Is it possible to crawl the Websites using Apache Spark?
The following pieces may help you understand why someone would ask such a question and also help you to answer it.
The creators of Spark framework wrote in the seminal paper [1] that RDDs would be less suitable for applications that make asynchronous finegrained updates to shared state, such as a storage system
for a web application or an incremental web crawler
RDDs are key components in Spark. However, you can create traditional map reduce applications (with little or no abuse of RDDs)
There is a widely popular distributed web crawler called Nutch [2]. Nutch is built with Hadoop Map-Reduce (in fact, Hadoop Map Reduce was extracted out from the Nutch codebase)
If you can do some task in Hadoop Map Reduce, you can also do it with Apache Spark.
[1] http://dl.acm.org/citation.cfm?id=2228301
[2] http://nutch.apache.org/
PS:
I am a co-creator of Sparkler and a Committer, PMC for Apache Nutch.
When I designed Sparkler, I created an RDD which is a proxy to Solr/Lucene based indexed storage. It enabled our crawler-databse RDD to make asynchronous finegrained updates to shared state, which otherwise is not possible natively.
There is a project, called SpookyStuff, which is an
Scalable query engine for web scraping/data mashup/acceptance QA, powered by Apache Spark
Hope it helps!
I think the accepted answer is incorrect in one fundamental way; real-life large-scale web extraction is a pull process.
This is because often times requesting HTTP content is far less laborious task than building the response.
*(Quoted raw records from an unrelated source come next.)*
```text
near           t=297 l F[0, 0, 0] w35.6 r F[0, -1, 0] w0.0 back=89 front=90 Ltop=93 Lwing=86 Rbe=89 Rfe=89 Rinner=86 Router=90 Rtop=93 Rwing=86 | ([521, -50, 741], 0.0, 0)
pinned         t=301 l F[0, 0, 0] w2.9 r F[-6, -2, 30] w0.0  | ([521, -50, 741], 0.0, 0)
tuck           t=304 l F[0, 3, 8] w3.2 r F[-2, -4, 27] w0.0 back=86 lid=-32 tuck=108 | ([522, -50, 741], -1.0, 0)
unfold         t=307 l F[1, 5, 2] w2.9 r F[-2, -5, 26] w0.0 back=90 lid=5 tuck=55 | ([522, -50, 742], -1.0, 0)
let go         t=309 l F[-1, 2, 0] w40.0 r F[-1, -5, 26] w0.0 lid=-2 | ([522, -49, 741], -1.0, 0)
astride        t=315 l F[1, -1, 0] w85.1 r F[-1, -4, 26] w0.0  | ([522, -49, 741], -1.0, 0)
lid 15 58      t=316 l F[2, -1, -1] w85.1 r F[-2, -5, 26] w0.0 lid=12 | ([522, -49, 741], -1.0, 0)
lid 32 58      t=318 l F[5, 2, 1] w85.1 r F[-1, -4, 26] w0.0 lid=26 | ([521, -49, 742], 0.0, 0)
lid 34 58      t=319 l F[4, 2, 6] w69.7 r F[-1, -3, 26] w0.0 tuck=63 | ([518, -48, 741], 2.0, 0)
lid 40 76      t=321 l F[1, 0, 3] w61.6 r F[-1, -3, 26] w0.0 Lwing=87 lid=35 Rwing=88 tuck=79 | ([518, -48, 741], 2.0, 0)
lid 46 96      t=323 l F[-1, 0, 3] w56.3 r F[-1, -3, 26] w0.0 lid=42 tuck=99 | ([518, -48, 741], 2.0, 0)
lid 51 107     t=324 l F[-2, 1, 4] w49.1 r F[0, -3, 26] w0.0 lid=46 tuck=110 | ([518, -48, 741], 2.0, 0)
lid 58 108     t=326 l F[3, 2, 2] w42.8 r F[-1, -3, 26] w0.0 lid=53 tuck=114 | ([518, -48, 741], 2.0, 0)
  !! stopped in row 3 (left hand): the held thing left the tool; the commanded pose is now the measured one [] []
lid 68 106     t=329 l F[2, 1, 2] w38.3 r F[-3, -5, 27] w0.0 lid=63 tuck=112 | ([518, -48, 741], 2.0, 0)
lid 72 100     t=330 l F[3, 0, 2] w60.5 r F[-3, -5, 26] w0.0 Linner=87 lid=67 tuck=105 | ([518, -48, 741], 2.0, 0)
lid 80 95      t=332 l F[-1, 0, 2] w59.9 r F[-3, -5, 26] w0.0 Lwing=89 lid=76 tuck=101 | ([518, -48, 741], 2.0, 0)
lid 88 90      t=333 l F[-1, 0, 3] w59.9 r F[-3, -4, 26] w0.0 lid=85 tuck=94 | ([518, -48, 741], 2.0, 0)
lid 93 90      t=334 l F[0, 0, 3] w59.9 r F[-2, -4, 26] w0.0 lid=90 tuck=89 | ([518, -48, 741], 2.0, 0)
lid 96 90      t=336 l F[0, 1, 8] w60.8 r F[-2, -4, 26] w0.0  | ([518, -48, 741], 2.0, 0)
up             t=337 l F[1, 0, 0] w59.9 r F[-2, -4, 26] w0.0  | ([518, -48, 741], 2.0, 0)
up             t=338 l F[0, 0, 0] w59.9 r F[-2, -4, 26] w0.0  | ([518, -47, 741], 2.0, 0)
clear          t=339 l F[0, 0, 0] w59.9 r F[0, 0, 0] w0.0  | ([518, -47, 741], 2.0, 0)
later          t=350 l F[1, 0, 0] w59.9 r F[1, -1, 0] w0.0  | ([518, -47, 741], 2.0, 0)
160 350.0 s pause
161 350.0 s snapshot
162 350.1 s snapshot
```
I have built a small program, which is able to crawl 16 million pages a day with four CPU cores and 3GB RAM and that was not even optimized very well. For similar server such load (~200 requests per second) is not trivial and usually requires many layers of optimization.
Real web-sites can for example break their cache system if you crawl them too fast (instead of having most popular pages in the cache, it can get flooded with the long-tail content of the crawl). So in that sense, a good web-scraper always respects robots.txt etc.
The real benefit of the distributed crawler doesn't come from splitting the workload of one domain, but from splitting the work load of many domains to a single distributed process so that the one process can confidently track how many requests the system puts through.
Of course in some cases you want to be the bad boy and screw the rules; however, in my experience, such products don't stay alive long, since the web-site owners like to protect their assets from things, which look like DoS attacks.
Golang is very good for building web scrapers, since it has channels as native data type and they support pull-queues very well. Because HTTP protocol and scraping in general is slow, you can include the extraction pipelines as part of the process, which will lower the amount of data to be stored in the data warehouse system. You can crawl one TB with spending less than $1 worth of resources and do it fast when using Golang and Google Cloud (probably able to do with AWS and Azure also).
Spark gives you no additional value. Using wget as a client is clever, since it automatically respects robots.txt properly: parallel domain specific pull queue to wget is the way to go if you are working professionally.